Whilst this is often not intended maliciously, it does cause problems when they are hired and find themselves out of their depth – “fake it ‘til you make it” just isn’t an option in the world of employment.

However, by using high-quality pre-employment testing, employers can:

  • Quickly eliminate unsuitable candidates from the process

  • Remove bias from hiring decisions

  • Find candidates that are most likely to succeed in that job role

More employers are starting to recognize the benefits of skills-based hiring, so there is a growing demand for pre-employment testing to make this modern recruitment method a viable alternative to the CV.

According to surveys done by the American Management Association (AMA), the use of pre-employment testing has been growing steadily in the past fifteen years.
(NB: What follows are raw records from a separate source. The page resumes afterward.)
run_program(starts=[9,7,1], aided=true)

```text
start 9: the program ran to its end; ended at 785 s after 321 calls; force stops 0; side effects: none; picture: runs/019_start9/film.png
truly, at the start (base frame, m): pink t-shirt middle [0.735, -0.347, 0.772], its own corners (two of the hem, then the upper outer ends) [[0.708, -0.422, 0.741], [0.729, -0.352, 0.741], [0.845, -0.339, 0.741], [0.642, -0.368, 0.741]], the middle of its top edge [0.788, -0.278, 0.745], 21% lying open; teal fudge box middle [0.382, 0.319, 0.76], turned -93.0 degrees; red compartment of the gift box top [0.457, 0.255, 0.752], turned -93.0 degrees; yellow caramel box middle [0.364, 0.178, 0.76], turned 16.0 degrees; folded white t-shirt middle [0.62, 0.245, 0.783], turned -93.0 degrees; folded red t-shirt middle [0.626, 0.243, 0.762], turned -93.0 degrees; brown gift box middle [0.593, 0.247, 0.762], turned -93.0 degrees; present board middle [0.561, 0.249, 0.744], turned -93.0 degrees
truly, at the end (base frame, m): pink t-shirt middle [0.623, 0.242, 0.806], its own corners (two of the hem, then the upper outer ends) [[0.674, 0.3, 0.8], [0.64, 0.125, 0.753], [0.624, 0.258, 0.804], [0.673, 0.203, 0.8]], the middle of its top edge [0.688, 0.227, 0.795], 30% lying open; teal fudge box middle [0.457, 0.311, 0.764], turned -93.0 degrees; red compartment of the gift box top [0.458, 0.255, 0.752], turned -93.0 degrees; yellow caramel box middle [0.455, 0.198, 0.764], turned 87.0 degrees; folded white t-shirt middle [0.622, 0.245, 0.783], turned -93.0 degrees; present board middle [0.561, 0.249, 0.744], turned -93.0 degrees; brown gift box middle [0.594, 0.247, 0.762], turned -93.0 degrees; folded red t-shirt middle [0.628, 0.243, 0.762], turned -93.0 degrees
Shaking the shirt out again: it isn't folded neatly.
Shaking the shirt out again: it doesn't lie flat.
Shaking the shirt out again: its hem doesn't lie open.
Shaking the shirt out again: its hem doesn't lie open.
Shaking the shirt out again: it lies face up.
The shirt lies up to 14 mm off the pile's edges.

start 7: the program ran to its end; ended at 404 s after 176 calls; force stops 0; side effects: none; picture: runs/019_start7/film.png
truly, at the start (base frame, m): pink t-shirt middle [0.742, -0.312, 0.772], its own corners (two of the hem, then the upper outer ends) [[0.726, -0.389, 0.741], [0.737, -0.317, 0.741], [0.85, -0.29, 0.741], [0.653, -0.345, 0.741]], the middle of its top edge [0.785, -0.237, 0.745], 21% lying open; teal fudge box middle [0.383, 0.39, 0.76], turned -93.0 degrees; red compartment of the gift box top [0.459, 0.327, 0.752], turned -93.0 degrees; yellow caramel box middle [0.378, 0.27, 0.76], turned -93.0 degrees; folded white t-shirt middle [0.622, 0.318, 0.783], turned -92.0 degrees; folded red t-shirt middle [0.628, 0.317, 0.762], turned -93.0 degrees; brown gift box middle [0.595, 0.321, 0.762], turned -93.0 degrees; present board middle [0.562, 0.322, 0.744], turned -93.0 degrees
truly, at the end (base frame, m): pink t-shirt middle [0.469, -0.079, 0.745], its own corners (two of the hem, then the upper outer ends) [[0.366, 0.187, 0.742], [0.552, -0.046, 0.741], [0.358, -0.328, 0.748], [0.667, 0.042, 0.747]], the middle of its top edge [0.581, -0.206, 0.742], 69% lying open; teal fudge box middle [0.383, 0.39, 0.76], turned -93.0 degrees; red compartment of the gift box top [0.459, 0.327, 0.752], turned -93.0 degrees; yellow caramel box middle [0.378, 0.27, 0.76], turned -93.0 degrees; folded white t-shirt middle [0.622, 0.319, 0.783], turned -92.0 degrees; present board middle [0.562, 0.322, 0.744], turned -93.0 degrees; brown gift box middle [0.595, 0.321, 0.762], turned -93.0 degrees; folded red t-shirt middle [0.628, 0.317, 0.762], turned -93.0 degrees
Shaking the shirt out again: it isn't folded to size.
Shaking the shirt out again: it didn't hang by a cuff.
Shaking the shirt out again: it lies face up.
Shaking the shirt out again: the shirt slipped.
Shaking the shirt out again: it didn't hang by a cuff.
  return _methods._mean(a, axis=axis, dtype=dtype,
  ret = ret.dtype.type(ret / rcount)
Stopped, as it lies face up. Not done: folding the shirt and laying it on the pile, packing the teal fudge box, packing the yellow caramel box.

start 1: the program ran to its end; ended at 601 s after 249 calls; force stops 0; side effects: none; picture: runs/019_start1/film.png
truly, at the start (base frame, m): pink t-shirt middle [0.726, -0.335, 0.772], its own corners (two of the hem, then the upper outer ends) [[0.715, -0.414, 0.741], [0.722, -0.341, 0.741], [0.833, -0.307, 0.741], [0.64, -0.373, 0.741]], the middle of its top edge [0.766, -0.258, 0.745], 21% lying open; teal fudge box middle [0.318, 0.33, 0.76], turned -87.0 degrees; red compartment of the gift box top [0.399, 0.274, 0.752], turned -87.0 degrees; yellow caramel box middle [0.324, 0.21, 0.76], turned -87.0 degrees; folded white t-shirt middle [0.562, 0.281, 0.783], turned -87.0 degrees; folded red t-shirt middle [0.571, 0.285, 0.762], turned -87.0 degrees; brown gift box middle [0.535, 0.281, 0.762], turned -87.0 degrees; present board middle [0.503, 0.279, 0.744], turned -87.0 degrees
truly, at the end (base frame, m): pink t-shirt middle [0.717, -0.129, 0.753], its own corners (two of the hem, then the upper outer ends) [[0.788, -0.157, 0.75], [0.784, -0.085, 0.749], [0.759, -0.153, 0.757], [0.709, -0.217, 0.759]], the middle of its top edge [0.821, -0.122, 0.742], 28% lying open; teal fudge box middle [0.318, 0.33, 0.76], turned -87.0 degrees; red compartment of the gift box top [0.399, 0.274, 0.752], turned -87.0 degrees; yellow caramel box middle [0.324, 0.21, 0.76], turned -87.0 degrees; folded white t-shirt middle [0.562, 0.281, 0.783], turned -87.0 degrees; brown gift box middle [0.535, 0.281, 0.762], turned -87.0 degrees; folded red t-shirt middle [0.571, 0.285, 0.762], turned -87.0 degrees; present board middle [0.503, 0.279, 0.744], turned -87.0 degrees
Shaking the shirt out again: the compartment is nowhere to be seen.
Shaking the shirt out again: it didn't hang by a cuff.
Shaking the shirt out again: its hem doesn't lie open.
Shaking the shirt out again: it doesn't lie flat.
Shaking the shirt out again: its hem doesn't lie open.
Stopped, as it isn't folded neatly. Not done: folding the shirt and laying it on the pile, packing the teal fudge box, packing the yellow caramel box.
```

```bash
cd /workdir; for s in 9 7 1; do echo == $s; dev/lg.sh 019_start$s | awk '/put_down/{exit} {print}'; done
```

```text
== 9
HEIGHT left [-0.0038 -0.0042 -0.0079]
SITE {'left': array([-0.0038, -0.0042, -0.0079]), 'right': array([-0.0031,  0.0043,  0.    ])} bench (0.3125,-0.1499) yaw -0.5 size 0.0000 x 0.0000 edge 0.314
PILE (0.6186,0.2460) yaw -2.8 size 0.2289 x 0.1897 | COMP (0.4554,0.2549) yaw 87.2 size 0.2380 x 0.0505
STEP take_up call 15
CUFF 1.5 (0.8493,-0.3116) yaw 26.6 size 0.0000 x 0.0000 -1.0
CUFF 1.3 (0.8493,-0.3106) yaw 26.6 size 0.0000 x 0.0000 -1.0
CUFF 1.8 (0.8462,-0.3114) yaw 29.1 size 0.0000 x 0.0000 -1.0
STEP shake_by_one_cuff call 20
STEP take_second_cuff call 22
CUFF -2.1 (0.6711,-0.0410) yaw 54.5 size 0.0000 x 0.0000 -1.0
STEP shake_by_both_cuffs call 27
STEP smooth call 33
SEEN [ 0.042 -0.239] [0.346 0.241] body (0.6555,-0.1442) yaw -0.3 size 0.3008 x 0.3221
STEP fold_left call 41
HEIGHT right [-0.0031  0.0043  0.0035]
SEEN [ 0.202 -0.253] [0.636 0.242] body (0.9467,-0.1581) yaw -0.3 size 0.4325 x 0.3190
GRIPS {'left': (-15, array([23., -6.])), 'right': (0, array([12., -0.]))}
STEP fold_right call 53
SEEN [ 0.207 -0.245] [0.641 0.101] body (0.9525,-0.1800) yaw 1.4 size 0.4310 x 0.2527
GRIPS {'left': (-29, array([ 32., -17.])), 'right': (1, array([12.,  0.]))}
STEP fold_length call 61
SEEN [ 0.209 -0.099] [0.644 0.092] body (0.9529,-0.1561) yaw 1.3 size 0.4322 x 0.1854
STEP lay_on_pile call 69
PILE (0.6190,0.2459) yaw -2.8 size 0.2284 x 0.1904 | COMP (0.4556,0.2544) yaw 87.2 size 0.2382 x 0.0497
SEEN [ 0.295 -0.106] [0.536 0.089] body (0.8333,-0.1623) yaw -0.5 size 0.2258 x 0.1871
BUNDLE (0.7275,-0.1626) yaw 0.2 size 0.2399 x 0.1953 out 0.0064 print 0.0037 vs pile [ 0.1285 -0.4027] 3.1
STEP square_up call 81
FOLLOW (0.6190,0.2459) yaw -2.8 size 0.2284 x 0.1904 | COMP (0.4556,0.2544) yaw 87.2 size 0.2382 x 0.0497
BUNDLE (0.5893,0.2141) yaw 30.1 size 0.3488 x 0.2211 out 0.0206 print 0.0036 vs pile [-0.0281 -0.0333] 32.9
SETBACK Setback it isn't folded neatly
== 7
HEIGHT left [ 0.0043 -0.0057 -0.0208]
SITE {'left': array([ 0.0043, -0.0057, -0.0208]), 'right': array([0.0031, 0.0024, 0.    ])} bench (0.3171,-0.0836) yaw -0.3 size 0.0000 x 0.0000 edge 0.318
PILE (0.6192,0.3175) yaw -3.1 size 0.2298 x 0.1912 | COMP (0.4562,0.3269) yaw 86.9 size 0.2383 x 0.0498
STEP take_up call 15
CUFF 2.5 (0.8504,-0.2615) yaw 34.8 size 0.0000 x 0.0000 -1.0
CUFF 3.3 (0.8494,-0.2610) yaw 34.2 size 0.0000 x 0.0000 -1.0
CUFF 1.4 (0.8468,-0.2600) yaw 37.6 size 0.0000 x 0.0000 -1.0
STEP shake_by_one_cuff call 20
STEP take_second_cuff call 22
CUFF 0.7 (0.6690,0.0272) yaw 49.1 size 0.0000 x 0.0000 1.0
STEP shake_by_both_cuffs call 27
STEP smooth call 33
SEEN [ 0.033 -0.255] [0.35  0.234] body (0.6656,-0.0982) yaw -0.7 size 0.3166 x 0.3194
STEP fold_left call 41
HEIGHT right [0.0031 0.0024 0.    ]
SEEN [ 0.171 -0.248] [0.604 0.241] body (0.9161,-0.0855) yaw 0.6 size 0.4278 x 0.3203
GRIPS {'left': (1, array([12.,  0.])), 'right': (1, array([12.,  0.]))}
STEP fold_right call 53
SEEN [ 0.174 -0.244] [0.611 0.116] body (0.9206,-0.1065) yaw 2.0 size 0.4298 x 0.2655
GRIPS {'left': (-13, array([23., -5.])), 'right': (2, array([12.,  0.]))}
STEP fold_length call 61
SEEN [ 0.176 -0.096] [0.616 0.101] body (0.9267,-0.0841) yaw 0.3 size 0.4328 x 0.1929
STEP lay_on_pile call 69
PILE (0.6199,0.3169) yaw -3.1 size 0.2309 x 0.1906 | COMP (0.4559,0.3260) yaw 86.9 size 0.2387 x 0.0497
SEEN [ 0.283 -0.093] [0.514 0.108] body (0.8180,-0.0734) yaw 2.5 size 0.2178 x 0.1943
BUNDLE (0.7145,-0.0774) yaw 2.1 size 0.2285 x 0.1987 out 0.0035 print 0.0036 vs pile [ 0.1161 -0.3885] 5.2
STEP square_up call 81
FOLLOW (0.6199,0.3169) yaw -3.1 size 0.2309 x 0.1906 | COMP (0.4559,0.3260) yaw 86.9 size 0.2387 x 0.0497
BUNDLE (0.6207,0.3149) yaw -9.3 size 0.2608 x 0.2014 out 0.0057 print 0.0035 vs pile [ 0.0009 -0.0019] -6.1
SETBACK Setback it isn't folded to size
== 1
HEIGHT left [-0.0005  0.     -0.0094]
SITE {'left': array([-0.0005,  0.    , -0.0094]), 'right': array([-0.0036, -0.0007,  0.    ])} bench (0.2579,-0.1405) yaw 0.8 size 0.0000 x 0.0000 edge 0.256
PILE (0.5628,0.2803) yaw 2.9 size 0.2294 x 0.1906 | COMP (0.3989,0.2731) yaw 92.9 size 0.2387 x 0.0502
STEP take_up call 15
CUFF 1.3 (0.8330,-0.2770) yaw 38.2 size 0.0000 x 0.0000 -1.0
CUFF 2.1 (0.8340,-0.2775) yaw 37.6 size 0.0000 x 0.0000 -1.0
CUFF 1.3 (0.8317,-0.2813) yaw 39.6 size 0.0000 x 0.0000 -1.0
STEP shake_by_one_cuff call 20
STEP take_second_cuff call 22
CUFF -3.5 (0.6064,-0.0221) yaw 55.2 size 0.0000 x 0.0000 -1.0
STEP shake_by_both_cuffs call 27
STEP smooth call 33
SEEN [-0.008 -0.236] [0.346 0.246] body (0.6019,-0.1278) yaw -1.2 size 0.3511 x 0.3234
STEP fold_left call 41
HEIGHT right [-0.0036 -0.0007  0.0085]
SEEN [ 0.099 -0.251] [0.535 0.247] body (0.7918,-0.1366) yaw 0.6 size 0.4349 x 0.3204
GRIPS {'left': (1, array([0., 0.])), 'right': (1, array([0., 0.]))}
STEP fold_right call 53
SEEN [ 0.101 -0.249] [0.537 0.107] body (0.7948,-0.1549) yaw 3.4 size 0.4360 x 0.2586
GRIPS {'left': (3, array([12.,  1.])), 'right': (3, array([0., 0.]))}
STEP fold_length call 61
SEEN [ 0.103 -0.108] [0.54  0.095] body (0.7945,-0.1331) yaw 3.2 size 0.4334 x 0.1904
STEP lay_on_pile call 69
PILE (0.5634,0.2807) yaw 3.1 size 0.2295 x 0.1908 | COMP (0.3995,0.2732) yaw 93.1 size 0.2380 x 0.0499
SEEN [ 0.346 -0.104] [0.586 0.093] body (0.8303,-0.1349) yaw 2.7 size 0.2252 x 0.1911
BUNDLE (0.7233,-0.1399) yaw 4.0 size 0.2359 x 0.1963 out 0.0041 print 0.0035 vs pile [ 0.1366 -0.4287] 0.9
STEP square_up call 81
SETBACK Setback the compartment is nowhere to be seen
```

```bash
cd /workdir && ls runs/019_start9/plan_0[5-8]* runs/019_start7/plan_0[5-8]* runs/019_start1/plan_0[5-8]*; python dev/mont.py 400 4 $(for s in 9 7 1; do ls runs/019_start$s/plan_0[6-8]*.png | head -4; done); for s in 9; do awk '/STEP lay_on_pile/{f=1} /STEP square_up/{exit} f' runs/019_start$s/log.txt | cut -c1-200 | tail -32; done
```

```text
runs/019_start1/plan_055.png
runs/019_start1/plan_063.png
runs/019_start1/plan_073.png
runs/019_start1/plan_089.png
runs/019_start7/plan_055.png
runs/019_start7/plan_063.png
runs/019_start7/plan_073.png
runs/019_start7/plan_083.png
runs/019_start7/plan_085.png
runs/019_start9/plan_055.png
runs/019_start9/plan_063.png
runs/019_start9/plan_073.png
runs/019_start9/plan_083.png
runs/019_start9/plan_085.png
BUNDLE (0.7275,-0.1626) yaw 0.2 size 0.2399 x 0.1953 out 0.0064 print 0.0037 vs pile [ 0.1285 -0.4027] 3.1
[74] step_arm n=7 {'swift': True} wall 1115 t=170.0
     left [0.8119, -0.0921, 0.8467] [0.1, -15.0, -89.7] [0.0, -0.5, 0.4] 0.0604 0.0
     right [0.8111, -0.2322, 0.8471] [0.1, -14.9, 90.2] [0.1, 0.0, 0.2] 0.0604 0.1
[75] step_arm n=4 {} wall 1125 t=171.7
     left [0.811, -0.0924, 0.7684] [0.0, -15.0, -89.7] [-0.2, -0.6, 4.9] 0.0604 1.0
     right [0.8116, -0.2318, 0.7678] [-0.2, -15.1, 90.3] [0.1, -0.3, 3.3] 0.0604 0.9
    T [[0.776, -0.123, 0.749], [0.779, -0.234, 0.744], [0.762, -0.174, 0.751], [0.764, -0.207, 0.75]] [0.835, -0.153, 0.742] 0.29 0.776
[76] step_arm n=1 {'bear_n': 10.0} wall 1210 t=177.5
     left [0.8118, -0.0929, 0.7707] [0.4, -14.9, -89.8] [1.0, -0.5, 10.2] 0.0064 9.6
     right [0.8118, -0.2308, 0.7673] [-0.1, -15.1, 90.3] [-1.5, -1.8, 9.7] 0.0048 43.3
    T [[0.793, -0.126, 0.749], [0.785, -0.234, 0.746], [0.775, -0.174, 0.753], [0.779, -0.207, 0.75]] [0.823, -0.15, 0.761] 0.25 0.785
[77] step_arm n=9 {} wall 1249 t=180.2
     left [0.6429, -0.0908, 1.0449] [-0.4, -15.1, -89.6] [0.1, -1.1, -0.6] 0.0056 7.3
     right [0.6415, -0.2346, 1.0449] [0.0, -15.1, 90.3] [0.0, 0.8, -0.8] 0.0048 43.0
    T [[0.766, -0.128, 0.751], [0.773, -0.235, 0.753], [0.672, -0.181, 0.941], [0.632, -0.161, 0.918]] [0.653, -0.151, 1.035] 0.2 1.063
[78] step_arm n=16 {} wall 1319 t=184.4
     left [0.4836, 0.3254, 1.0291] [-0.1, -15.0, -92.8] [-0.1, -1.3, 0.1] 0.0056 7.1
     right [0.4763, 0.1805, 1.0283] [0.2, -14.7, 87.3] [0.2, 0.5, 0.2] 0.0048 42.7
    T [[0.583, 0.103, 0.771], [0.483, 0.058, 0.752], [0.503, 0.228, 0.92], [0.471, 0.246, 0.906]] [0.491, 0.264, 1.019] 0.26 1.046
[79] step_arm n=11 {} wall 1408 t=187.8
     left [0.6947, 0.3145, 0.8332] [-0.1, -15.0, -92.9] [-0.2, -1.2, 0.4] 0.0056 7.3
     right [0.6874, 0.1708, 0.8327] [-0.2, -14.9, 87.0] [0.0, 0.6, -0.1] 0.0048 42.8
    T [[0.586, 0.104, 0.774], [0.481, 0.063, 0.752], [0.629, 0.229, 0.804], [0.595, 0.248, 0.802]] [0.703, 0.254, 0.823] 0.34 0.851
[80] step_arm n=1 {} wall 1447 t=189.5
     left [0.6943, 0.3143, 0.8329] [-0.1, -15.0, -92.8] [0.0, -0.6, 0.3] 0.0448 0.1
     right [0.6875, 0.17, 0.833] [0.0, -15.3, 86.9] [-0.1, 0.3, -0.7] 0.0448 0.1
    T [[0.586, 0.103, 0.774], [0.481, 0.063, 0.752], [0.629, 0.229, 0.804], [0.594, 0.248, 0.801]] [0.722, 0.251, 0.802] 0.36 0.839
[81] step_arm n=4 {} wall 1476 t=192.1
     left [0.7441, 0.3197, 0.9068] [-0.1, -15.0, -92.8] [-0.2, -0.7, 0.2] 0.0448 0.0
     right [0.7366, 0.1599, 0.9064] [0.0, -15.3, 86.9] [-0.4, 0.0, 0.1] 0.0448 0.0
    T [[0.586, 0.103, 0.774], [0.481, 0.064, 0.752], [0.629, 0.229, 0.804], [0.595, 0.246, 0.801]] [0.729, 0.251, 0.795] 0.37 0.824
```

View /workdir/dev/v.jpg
McKinsey’s 2022 study on how taking a skills-based approach helps both employers and workers found that it’s not just the private sector that is moving towards skills-based hiring and away from resumes and qualifications: in May 2022, the state of Maryland announced that degrees were no longer required for almost half of its positions.

Next, we’ll look at the often-asked question of whether pre-employment testing is legal, and what effect it has on adverse impact in recruiting.

There is often some misunderstanding about whether or not pre-employment testing is legal, as many are (rightly) worried about discrimination and adverse impact on specific groups of people.

We can say that pre-employment testing is perfectly legal in the US, but employers must adhere to the relevant US regulations, which are the Uniform Guidelines on Employee Selection Procedures (1978).

One of the main risks in pre-employment screening is that using unvalidated tests can cause adverse impact, which we will look at in more detail in the next section.

What is adverse impact in recruitment?

Adverse impact relates to when job applicants in a legally protected class, such as women or racial minorities, are hired at a lower rate than non legally protected classes. The threshold for adverse impact is determined to be 80 percent of the majority hiring rate – also known as the “4/5ths rule”.

For example, if an employer gets five female applicants and then hires four of those five, the selection ratio is 80 percent, and there isn’t a problem. If, however, they choose to hire only three of the five female candidates, the selection ratio falls to 60 percent, and there is considered to be an adverse impact.

Pre-employment testing reduces bias and discrimination, but only if the tests are evidence-based and scientifically supported.

If testing during the candidate screening process results in adverse impact, the employer must provide evidence that the tests they are using are valid.

This is why it’s important to choose your testing platform carefully, and you need to ensure their pre-employment tests are evidence-based and reliable to avoid potential adverse impact.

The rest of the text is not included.